A pergunta da Mônica foi simples, mas pegou os outros de surpresa.

— Nem sei quanto tempo vai levar! – Cebola respondeu. – Acho que a gente devia fazer isso o mais cedo possível porque a barreira só vai enfraquecer durante 24 horas.

Para os outros isso era um problema porque não era fácil para eles ficarem o dia inteiro fora de casa. Foi então que Mônica teve uma ideia.

— A Carmem vai dar uma festa de halloween no dia 31. Podemos falar que vamos ajudar na decoração, arrumar nossas fantasias, coisas assim. Aí nossos pais vão liberar.

— Só que a gente nem foi convidado! – Cascão disse.

— Vou dar um jeito de ela arrumar convites pra nós.

— Boa ideia. – Cebola disse. – Com essa festa, vamos ter um tempo extra pra resolver esse problema caso dê zebra.

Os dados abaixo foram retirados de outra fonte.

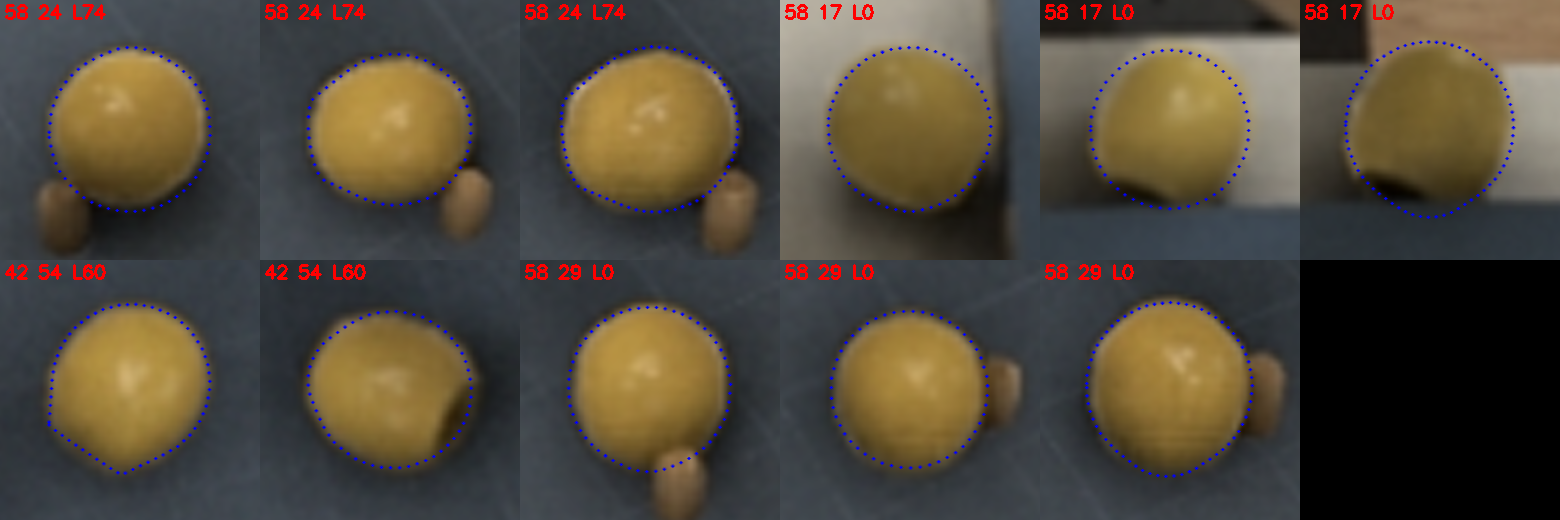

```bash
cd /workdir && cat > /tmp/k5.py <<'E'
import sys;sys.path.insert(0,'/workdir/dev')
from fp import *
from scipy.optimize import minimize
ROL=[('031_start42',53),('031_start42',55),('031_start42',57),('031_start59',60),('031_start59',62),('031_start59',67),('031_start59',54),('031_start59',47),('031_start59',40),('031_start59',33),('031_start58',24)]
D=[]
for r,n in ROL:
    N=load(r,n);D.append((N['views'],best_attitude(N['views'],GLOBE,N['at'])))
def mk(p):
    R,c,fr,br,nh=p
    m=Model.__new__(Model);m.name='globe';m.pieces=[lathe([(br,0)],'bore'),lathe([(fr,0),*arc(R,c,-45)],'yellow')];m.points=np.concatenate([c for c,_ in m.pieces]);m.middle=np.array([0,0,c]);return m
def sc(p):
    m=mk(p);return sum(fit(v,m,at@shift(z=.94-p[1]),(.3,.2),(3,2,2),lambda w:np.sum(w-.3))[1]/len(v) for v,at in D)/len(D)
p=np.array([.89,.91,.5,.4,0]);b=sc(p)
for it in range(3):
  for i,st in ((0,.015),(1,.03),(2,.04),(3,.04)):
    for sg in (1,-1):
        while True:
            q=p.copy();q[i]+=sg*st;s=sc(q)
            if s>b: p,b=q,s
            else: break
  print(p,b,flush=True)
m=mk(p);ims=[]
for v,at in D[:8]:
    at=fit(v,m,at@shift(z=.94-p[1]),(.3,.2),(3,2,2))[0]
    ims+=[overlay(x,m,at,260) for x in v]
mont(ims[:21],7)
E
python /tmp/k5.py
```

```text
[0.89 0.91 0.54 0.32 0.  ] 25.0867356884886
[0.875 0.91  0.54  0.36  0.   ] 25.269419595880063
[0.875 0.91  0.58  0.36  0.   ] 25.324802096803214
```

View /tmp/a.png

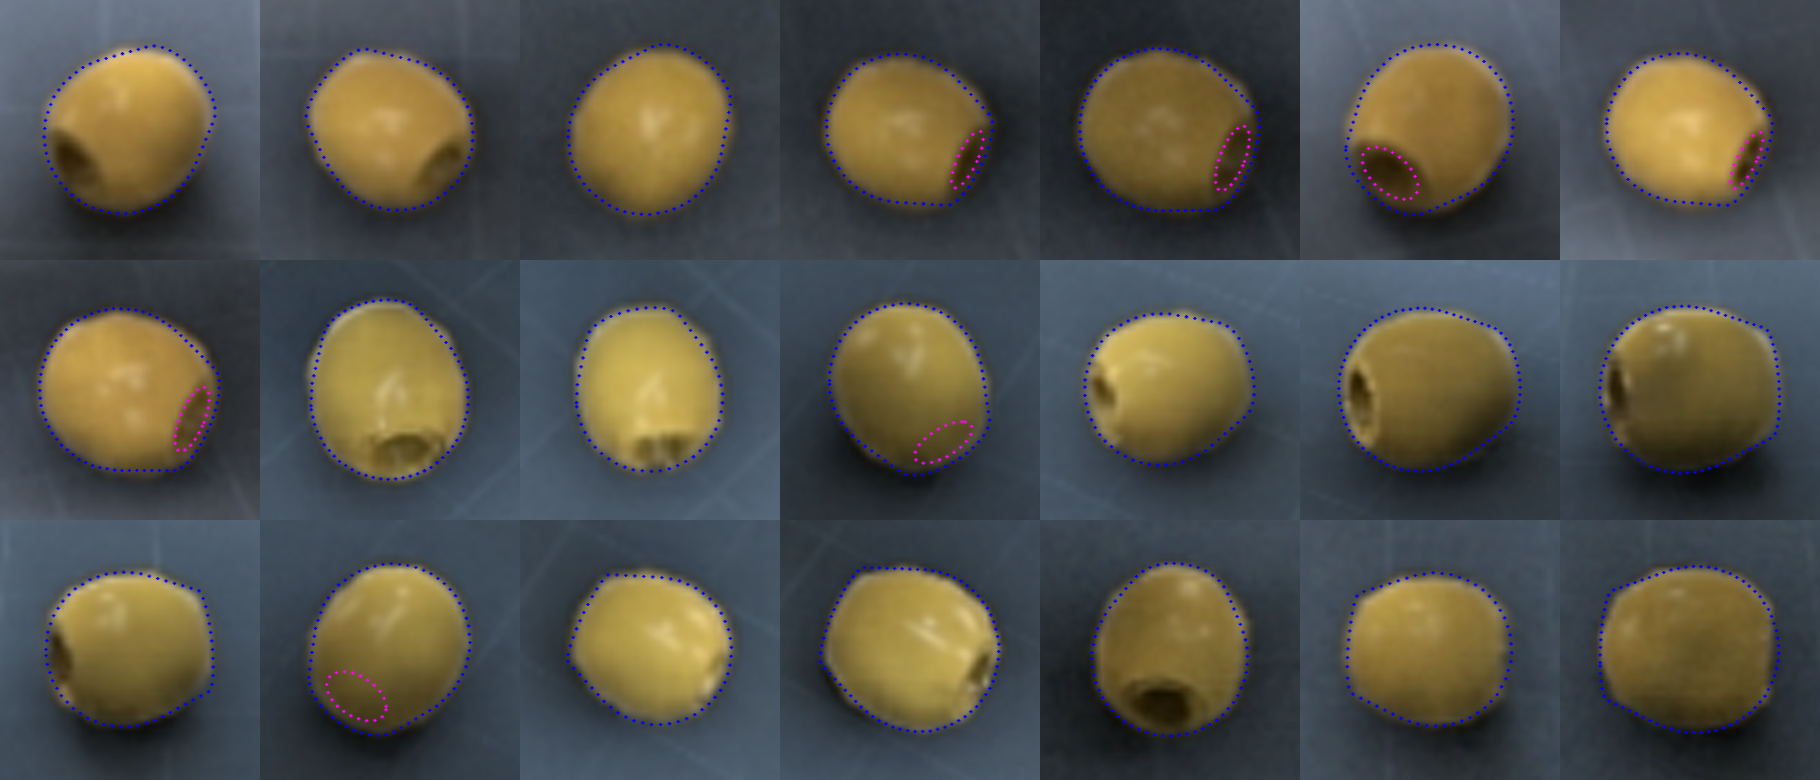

A campainha tocou e Cebola deu um sobressalto. Ele estava sempre esperando que a polícia fosse bater à sua porta a qualquer momento. Bastou apenas um olhar para que o mapa dos esgotos fosse escondido, a lista guardada, a chave de ossos foi jogada numa gaveta e vários livros e cadernos encheram a mesa. Quando foi atender, viu que era só Denise. Ainda assim ele não queria de jeito nenhum que ela soubesse dos seus planos. 

— Você não vai acreditar no que eu descobri! O Maior bafão!

— Então entra aí e fala pra nós.

Ela não escondeu o desagrado quando viu Magali sentada à mesa, mas não falou nada porque a casa era do Cebola. A moça contou sobre sua visita ao Toni e finalizou.

— E foi isso que ele me falou. Todo pessoal importante sumiu mesmo e ninguém sabe deles.

— Hum... ele falou que a organização pode ruir em poucas semanas sem a liderança deles? Bom saber disso! – Cebola falou. – Eles devem ter enfraquecido bastante. Então acho que não vão causar problemas por um tempo.

Denise olhou para a mesa e viu que eles estavam estudando. Aparentemente. Os livros pareciam ter sido abertos de forma aleatória, um dos cadernos estava de cabeça para baixo e os estojos nem tinham sido abertos.

— O que vocês estão tramando aqui?

— A gente tá só estudando. – Cebola respondeu e a moça deu uma risada.

— Tá pensando que eu sou boba, é? Anda, tricota aí. Eu dei uma fofoca boa, agora quero outra em troca.

— Pra você sair espalhando pra meio mundo? – Magali falou mal humorada. Antes que Denise pudesse retrucar, Cebola explicou.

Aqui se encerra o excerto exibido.